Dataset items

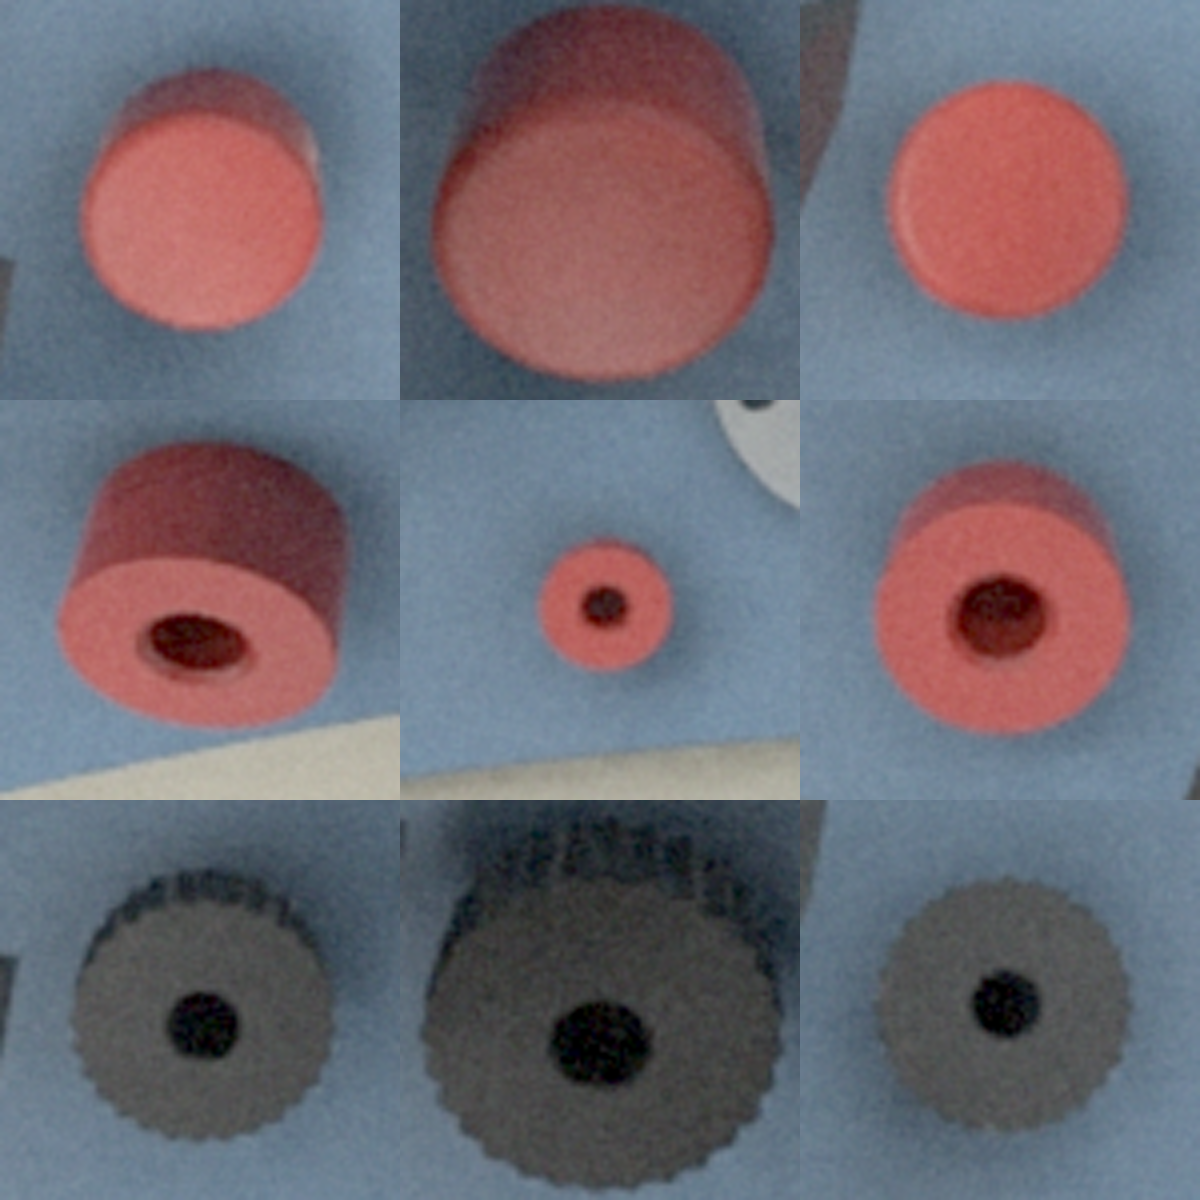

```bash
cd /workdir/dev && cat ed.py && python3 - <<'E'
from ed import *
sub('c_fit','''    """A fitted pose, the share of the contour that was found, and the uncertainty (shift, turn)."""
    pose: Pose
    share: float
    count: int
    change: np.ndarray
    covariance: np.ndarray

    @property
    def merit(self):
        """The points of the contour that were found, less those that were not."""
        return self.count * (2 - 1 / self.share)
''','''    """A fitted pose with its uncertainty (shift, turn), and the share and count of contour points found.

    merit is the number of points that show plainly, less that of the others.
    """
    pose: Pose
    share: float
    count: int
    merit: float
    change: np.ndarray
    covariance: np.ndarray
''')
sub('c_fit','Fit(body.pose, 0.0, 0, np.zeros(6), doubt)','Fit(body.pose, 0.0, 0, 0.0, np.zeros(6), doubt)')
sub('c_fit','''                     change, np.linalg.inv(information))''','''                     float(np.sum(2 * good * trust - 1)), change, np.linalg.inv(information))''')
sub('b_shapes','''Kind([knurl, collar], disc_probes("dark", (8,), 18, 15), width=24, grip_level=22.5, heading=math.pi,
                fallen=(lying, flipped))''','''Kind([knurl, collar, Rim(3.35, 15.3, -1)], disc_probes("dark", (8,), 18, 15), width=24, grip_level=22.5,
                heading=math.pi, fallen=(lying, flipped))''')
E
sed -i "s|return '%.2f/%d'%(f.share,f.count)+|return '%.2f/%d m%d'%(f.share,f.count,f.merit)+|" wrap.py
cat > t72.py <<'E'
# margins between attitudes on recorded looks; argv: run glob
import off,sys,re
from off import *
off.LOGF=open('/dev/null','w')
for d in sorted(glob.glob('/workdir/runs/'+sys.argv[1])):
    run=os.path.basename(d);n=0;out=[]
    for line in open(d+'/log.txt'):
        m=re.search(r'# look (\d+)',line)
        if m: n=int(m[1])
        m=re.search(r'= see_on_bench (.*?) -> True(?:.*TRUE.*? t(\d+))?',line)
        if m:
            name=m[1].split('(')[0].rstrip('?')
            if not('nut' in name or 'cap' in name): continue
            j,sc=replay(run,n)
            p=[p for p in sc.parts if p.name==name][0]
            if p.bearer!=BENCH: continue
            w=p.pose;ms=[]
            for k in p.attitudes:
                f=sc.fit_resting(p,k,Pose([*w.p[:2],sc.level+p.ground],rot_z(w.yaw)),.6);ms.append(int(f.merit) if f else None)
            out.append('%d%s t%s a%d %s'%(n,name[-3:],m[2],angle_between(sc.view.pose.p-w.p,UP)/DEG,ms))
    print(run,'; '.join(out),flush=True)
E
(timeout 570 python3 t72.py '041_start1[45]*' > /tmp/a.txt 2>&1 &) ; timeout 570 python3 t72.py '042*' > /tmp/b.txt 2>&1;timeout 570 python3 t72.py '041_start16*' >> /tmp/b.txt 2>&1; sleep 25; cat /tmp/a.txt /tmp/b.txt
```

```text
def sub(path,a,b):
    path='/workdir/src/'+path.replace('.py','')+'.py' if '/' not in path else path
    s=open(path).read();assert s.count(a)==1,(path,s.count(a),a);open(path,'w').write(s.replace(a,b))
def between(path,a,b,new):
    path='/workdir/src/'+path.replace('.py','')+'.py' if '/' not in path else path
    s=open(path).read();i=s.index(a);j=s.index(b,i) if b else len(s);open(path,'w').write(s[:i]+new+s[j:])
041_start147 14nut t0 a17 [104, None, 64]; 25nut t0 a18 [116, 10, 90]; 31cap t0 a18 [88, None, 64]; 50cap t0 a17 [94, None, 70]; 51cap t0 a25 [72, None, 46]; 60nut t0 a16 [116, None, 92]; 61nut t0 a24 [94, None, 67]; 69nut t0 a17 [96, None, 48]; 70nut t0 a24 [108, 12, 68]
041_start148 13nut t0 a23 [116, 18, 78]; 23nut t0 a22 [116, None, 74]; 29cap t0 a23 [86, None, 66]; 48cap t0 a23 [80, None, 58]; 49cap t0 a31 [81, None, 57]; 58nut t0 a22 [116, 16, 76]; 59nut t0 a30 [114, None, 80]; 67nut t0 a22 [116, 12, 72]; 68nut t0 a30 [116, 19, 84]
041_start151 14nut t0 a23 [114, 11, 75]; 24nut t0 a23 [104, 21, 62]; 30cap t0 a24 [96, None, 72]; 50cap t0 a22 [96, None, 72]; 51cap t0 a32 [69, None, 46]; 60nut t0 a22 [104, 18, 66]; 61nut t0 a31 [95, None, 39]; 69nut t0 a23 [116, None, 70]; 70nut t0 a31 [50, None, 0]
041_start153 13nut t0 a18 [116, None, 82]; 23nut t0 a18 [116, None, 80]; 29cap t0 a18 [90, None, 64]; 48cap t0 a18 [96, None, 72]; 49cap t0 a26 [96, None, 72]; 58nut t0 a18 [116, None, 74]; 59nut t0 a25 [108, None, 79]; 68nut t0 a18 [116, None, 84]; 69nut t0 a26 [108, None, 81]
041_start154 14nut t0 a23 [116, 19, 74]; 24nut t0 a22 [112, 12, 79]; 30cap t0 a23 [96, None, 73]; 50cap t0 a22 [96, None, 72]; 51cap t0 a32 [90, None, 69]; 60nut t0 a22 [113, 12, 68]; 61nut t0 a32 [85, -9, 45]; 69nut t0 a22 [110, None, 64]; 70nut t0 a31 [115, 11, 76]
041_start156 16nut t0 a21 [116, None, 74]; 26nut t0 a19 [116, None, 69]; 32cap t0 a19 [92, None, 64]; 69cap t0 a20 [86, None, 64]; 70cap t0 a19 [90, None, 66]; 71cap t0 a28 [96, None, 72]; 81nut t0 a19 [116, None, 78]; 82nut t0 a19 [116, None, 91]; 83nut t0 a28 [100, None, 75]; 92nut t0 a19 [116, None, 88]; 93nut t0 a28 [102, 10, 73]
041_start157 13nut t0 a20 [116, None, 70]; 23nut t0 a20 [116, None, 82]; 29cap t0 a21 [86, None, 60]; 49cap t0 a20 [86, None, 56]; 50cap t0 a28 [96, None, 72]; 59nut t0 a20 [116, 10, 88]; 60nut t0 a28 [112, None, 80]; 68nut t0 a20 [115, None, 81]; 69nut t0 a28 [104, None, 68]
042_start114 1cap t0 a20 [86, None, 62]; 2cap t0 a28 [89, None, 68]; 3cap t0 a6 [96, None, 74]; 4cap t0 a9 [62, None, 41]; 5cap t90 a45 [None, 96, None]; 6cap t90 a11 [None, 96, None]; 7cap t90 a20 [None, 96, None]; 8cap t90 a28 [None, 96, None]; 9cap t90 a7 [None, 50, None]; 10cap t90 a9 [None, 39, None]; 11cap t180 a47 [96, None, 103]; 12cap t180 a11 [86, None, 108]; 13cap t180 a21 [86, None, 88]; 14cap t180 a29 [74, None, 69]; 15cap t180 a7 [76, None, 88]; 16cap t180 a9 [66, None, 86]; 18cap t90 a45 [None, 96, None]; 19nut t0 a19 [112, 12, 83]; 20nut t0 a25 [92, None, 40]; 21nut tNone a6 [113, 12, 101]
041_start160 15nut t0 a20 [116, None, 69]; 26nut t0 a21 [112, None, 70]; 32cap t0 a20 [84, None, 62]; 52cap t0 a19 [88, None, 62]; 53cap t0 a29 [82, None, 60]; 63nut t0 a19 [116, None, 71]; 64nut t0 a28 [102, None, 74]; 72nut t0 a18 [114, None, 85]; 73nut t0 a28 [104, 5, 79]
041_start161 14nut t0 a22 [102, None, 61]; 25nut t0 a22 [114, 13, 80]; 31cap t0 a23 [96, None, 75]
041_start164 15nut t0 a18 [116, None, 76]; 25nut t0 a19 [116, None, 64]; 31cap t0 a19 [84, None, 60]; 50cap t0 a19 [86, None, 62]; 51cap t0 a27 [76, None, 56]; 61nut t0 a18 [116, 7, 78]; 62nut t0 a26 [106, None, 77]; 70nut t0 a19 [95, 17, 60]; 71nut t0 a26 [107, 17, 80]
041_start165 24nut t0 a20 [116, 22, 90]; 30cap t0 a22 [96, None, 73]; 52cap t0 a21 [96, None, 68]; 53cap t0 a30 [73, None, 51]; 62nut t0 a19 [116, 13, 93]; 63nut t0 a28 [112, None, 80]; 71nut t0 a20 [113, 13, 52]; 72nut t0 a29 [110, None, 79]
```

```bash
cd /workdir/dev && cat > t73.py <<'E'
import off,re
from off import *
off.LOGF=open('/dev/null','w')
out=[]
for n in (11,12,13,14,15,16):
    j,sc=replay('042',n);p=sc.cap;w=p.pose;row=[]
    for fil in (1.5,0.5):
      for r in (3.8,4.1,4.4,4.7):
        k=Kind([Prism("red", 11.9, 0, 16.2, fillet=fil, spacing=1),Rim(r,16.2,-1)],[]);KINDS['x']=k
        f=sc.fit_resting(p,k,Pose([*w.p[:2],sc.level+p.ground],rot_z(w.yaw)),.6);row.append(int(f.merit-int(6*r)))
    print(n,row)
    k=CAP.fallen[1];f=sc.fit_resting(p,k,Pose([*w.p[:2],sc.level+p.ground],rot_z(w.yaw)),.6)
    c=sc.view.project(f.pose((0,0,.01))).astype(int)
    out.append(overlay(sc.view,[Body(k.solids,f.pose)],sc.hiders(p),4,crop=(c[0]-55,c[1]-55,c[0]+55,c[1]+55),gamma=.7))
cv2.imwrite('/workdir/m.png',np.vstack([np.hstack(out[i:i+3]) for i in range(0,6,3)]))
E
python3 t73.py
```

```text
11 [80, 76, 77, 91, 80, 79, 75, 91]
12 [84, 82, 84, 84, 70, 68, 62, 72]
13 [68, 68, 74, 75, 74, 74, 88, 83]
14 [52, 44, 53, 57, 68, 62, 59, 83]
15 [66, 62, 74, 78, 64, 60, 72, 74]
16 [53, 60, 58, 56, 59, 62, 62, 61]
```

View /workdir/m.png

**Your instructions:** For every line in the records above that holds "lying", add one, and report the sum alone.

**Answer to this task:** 2